韩易脸上都是糕点粉末,只好去水缸处舀水擦脸,崔主簿就在一旁踱步,半晌,崔主簿折扇一拍手,道:"大人,我仔细想了想,有个县的确有问题。"
“什么县?”韩易又舀水将手绢洗了洗,晾在一根树枝桠上,这天气炎热,不一会儿便能干透。
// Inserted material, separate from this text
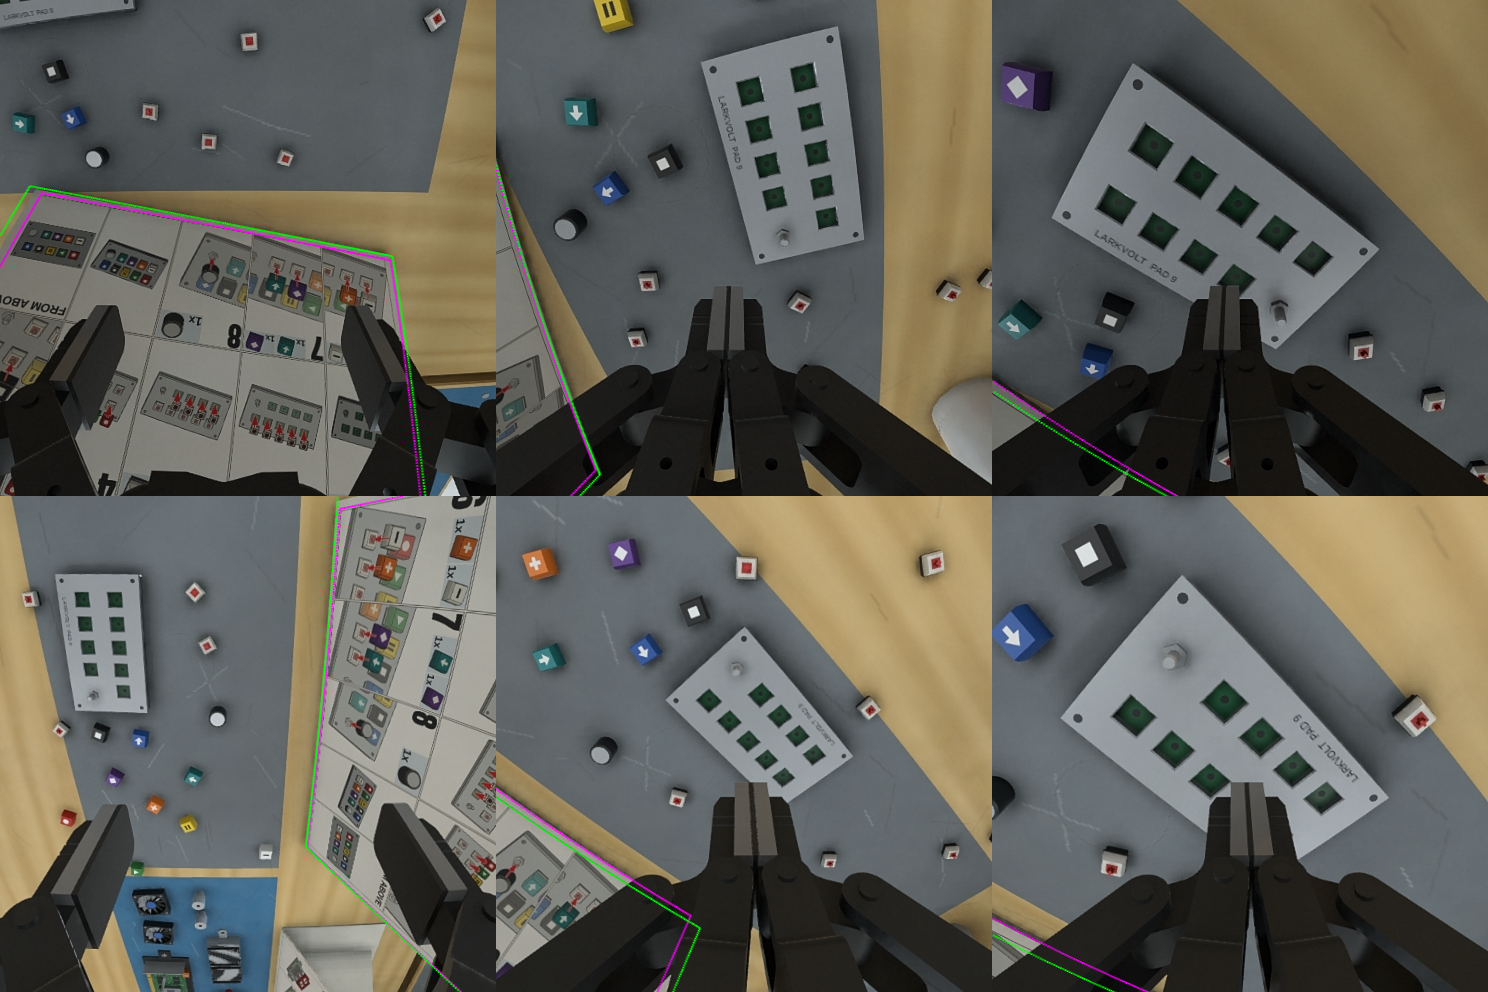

“独山县,宋婆方才话里也有提。之前大人问我的时候我怕引起误会,没有说出来。这个县有一个村,的确是方圆百里出了名的拐子村。独山县名字源于境内一座高山,山高路远,土质不利于耕种,拐子村就在山上。非常穷,外面的人不愿意进去,里面的人想出来,久而久之村里多的是老弱病残,老的就算了,年轻的哪儿去娶媳妇儿?只能从外面买,还有买孩子回来传宗接代的。过去战乱,买卖人口没有被禁,他们村在周边是出了名的,我还小时便听老人说起过。如今朝廷禁止得厉害,他们村就收敛了一些,以前是明目张胆,这十几年倒没听说有什么案子。”
管事没吵赢宋婆,垂头丧气地走出来,这年头能吵赢老人家的人不多,韩易表示理解,并转头管事问道:"如此精神的老人家,怎么就说她疯了呢。"
管事咬了咬牙,恨声道:"这是她清醒的时候,以前发疯病时,什么大逆不道的话都说过,也就仗着年纪大没人逮她,皇上都编排过,就她那嘴巴里吹的,王孙贵胄家里偷过孩子出来都是小事儿,就是个疯老太婆!"
韩易看了一眼崔主簿,宋婆不像是胡说的人,怕是真有案底,看来独山县是非去不可了。